Our model got 96.5% accuracy on the test set. Now let’s evaluate our model using the predict() function.

from sklearn.metrics import classification_report, confusion_matrix

predictions = model.predict(test_X, batch_size= batch_size)
predictions = np.argmax(predictions, axis= 1)
actuals = np.argmax(test_Y, axis= 1)

print(classification_report(actuals, predictions, target_names= label_binarizer.classes_))

cm = confusion_matrix(actuals, predictions)
print(cm)

Output:

The predictions made by the model will be an array with each value being the probability that it predicts the image belongs to that category. So, we take the maximum of all such probabilities and assign the predicted label to that image input.

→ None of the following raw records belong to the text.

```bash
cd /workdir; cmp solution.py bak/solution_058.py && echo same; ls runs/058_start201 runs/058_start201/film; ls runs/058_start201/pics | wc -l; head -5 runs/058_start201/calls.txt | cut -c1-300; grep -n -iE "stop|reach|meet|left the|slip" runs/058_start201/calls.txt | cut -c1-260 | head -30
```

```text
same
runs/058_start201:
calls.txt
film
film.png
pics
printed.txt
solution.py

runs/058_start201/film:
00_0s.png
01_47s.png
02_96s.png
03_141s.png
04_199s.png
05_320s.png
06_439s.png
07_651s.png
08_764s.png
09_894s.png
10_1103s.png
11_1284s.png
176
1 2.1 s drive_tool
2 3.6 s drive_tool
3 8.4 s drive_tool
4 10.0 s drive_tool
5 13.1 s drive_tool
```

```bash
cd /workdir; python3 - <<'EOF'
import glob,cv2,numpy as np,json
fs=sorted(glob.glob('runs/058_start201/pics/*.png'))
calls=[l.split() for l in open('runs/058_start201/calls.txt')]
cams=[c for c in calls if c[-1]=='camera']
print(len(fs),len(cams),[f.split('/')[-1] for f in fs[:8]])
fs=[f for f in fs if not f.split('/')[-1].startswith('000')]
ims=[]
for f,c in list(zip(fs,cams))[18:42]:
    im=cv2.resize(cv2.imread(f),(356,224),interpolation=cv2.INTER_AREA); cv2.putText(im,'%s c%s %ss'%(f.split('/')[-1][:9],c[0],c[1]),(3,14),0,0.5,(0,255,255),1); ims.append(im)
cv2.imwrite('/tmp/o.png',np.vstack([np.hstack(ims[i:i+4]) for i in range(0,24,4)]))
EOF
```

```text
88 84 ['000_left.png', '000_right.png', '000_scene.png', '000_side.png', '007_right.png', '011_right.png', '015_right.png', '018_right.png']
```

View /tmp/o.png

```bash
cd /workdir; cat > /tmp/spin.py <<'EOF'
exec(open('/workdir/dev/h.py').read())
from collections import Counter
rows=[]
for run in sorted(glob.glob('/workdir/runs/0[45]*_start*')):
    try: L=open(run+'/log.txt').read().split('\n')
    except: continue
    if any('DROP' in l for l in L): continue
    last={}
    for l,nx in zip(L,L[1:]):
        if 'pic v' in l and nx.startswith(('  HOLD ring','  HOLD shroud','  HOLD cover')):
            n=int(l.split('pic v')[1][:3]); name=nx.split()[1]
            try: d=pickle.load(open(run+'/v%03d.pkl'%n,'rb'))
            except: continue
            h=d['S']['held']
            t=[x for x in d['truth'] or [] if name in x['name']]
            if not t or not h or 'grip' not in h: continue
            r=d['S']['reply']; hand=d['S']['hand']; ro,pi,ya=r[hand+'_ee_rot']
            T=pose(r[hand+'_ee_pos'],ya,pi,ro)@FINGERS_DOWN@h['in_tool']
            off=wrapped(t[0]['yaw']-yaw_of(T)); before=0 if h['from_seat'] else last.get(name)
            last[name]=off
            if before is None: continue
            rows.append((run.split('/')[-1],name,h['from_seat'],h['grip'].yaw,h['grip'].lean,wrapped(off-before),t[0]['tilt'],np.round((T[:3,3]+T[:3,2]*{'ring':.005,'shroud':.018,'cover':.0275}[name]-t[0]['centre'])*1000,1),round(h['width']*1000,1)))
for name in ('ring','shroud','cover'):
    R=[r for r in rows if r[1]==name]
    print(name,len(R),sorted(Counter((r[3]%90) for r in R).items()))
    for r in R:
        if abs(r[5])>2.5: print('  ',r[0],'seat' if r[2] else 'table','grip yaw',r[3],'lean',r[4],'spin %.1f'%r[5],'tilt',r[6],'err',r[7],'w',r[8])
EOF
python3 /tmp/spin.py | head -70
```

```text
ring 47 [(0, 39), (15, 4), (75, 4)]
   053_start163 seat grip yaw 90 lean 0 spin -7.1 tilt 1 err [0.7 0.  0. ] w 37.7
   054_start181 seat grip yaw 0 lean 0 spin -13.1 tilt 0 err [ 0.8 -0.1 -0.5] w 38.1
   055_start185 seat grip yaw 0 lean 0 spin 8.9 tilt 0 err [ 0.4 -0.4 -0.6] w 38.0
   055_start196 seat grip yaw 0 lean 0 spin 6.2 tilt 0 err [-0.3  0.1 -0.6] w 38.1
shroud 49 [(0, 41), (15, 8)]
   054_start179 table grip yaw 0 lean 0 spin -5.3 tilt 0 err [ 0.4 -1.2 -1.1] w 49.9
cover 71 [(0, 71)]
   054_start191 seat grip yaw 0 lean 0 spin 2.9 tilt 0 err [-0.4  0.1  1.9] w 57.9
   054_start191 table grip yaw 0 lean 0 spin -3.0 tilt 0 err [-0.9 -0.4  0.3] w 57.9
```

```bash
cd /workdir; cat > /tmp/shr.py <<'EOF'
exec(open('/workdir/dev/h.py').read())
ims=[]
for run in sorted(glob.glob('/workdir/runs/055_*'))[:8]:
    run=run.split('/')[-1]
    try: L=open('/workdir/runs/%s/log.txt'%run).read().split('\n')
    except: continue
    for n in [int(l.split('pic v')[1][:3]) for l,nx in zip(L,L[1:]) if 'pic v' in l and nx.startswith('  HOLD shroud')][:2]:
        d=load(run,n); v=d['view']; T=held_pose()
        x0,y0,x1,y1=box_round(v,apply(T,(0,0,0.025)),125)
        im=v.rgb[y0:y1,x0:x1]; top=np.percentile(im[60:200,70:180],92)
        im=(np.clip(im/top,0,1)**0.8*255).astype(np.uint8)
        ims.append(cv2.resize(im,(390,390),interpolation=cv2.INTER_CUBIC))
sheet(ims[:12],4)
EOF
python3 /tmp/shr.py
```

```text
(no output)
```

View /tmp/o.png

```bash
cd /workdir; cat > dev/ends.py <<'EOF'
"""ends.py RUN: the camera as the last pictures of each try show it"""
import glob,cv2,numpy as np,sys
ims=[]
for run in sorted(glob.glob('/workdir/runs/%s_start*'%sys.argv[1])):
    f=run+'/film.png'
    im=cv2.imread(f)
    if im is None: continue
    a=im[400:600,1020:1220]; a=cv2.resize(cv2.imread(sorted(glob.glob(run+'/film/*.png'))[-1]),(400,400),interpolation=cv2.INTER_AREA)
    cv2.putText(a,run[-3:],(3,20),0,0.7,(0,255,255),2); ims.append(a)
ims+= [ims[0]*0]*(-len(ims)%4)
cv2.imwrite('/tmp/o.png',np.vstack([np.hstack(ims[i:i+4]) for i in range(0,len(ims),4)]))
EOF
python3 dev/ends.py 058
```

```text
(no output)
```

A confusion matrix is a matrix representation showing how well the trained model predicts each target class with respect to the counts. It contains 4 values in the following format:

TP FN
FP TN

• True positive (TP): Target is positive and the model predicted it as positive
• False negative (FN): Target is positive and the model predicted it as negative
• False positive (FP): Target is negative and the model predicted it as positive
• True negative (TN): Target is negative and the model predicted it as negative

The classification report provides a summary of the metrics precision, recall and F1-score for each class/label in the dataset. It also provides the accuracy and how many dataset samples of each label it categorized.

Now, let’s find the overall accuracy of the model using the formula: (TP + TN) / (TP + FN + FN + TN)

total = sum(sum(cm))
accuracy = (cm[0, 0] + cm[1, 1]) / total
print("Accuracy: {:.4f}".format(accuracy))

The accuracy of our model is found to be 96.15%

Using matplotlib, let’s plot the metrics.

N = epochs
plt.style.use("ggplot")
plt.figure()
plt.plot(np.arange(0, N), history.history["loss"], label= "train_loss")
plt.plot(np.arange(0, N), history.history["val_loss"], label= "val_loss")

plt.plot(np.arange(0, N), history.history["accuracy"], label= "train_acc")
plt.plot(np.arange(0, N), history.history["val_accuracy"], label= "val_acc")

plt.title("Training Loss and Accuracy on Brain Dataset")
plt.xlabel("Epoch")
plt.ylabel("Loss / Accuracy")
plt.legend(loc= "lower left")
plt.savefig("plot.jpg")

Output:

Summary

In brain tumor classification using machine learning, we built a binary classifier to detect brain tumors from MRI scan images. We built our classifier using transfer learning and obtained an accuracy of 96.5% and visualized our model’s overall performance.